O seu principal adversário deve ser o ex-chanceler espanhol Miguel Ángel Moratinos. Qual sua avaliação dessa disputa?

Nós só saberemos a lista oficial de candidatos no dia 8 de fevereiro. Até lá isso é sigiloso. Já ouvi que há a disposição do ex-chanceler em se candidatar. Mas em 2004 a Espanha, França, Alemanha e Chile, junto com o Brasil, formaram um grupo para encontrar recursos e mecanismos inovadores de combate à fome. Seria algo inesperado ter um candidato desses países contra uma candidatura brasileira. Até porque o Brasil já fez o anúncio da candidatura.

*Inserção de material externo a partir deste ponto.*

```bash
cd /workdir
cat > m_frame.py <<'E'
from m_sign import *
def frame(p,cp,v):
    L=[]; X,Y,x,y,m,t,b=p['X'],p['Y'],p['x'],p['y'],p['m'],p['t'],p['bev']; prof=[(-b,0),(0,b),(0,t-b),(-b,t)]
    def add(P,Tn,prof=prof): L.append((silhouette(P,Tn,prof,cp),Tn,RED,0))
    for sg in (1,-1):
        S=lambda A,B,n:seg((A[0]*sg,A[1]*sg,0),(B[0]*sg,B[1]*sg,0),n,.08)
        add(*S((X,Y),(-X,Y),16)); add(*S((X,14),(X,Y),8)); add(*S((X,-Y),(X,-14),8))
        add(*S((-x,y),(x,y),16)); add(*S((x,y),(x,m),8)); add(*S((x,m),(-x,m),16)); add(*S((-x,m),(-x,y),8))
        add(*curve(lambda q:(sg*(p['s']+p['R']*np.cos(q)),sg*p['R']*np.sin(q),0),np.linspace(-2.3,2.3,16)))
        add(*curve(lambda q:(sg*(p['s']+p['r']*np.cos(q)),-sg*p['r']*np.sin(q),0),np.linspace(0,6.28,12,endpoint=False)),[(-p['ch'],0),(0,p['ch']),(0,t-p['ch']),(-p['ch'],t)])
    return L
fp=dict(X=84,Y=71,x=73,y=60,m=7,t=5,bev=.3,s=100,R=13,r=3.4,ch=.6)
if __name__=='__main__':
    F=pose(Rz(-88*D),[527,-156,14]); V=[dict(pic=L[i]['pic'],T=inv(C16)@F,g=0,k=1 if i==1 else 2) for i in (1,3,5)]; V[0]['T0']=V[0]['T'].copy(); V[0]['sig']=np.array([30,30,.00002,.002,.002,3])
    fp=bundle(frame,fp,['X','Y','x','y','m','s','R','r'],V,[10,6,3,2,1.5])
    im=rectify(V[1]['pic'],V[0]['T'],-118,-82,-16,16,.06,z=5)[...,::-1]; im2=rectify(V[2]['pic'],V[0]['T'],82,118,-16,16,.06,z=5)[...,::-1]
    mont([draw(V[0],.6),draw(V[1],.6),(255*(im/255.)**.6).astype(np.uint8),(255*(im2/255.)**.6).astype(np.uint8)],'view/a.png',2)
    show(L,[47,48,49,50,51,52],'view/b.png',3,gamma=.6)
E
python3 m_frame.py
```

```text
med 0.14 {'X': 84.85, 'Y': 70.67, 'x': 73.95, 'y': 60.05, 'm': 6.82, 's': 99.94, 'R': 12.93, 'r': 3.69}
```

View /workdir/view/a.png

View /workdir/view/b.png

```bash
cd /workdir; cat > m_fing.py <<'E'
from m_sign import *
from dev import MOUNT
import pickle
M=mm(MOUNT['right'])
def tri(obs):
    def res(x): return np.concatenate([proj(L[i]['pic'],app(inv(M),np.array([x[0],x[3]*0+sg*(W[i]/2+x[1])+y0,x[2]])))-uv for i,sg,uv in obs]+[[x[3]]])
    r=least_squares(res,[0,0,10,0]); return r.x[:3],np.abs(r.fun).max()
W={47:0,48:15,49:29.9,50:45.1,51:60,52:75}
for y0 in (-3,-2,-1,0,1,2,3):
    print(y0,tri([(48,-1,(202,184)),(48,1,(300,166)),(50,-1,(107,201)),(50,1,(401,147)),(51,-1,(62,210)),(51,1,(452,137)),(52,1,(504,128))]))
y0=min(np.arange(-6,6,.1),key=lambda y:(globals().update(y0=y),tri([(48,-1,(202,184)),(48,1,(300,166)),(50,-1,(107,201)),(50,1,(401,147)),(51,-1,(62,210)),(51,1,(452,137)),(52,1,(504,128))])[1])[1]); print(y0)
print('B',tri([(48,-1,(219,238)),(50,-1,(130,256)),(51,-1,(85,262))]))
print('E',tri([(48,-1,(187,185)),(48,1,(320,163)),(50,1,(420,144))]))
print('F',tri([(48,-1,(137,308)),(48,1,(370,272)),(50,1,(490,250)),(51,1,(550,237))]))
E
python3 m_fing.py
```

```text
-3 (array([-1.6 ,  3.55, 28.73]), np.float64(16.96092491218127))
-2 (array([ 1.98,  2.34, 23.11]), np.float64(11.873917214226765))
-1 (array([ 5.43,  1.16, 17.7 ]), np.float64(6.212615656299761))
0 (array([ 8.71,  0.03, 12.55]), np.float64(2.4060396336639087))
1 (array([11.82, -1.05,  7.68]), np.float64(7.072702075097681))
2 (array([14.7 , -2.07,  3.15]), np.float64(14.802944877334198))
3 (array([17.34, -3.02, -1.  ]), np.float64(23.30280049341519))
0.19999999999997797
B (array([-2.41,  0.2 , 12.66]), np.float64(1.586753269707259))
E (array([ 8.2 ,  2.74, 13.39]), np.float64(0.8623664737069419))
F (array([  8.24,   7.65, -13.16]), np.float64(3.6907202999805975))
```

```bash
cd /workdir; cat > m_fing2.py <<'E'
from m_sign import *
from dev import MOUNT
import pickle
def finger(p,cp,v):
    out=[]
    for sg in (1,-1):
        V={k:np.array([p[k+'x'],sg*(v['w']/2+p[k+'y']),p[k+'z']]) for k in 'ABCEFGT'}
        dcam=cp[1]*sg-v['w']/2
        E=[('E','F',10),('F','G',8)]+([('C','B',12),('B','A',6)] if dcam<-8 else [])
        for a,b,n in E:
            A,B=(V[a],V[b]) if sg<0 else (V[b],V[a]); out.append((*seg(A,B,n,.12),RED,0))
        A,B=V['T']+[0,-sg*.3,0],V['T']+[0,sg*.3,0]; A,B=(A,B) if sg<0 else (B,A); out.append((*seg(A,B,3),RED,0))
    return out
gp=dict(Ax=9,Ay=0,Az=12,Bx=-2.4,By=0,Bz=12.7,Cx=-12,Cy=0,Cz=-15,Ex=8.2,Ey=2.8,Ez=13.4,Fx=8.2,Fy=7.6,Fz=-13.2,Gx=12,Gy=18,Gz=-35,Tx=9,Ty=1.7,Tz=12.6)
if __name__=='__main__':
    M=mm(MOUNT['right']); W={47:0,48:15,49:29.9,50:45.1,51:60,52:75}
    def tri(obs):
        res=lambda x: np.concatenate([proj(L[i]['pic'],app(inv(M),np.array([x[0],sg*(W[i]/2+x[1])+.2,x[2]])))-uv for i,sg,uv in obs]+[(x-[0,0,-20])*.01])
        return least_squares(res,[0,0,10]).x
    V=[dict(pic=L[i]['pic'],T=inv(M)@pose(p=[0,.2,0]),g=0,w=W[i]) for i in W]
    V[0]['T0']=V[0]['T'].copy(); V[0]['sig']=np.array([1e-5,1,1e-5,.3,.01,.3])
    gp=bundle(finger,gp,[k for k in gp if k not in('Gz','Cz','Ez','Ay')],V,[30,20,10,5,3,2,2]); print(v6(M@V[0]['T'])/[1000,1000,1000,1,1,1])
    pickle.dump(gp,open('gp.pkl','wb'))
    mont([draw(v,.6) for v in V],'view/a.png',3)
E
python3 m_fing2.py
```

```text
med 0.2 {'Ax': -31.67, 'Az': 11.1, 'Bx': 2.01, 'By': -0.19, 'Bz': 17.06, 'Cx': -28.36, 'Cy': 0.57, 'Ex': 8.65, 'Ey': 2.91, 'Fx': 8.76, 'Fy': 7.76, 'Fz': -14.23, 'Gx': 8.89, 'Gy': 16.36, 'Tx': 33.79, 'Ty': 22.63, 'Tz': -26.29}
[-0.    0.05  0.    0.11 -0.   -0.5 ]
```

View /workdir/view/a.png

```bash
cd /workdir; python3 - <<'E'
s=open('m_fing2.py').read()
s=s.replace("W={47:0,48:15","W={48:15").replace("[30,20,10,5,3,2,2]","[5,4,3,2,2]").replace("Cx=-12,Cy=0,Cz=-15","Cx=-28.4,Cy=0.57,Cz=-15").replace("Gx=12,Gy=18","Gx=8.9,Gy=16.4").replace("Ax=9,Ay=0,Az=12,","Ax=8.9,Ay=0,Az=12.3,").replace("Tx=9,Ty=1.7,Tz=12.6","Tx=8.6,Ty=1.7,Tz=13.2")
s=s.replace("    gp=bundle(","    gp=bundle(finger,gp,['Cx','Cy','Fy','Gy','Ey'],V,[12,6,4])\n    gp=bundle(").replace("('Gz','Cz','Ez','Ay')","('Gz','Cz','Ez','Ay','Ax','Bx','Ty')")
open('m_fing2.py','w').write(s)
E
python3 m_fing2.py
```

Uma das grandes discussões na FAO é sobre os subsídios dos países ricos a sua agricultura. Os países concordam que apoiar a agricultura familiar é um dever, dada a condição de fragilidade das famílias. O que se condena é a distorção, o dumping, o subsídio para exportação. Há muita pressão para que os países desenvolvidos reduzam seus subsídios para exportação. Não os subsídios em geral, mas as barreiras de importações. Esses subsídios dados para exportação poderiam ser usados como ajuda internacional. 

O ex-presidente Lula vai participar da sua campanha?

Espero que sim. Espero que ele ache um tempo na sua nova agenda. Dilma já se comprometeu. Devo acompanhá-la em várias viagens. Ela tem falado sistematicamente no tema em audiências e telefonemas de chefes de Estado. Insiste no tema até obter alguma manifestação.